Riddle by Thomas McGuane, 2017
The magic trick:
Creating a swirl of narrative chaos, but keeping the narrator’s focus on a seemingly meaningless moment of observation
There’s death, sex, and car theft in this story. Some really crazy stuff. So it’s remarkable that it’s a simple observation that dominates the narrator’s memory. He sees an old man and a young man greet each other in the street late one night, and he can’t shake the effect it has on him. Even as all the aforementioned crazy stuff happens.
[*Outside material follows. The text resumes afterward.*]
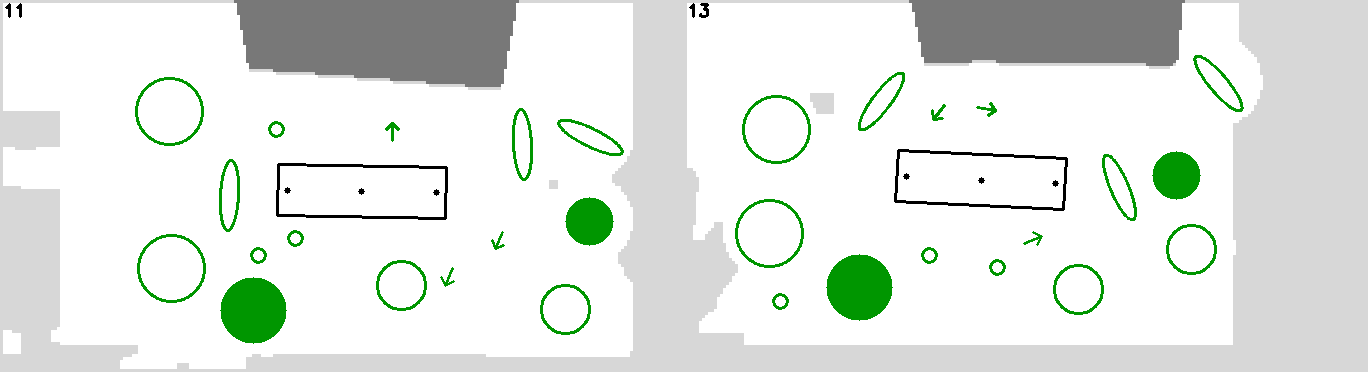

I feel like it’s the kind of story you really could only write in your old age. It takes years of reflection to properly understand how a moment like that grows in value. Granted, our narrator seems to understand its importance immediately. But that’s in the story. The author needed time, I suspect, and this is a beautiful distillation of that acquired wisdom. And that’s quite a trick on McGuane’s part.
The selection:
I had stopped to watch the old man, perhaps wondering how far he’d make it in his condition, when a young boy, an urchin, appeared from an alley and called out to him, “Jack! Hey, Jack!,” and the old man turned toward the voice. I don’t know if I can put my finger on it after all this time, but the excitement or joy, or whatever it was that these two experienced when they saw each other, has never left me. That’s all I can say about it.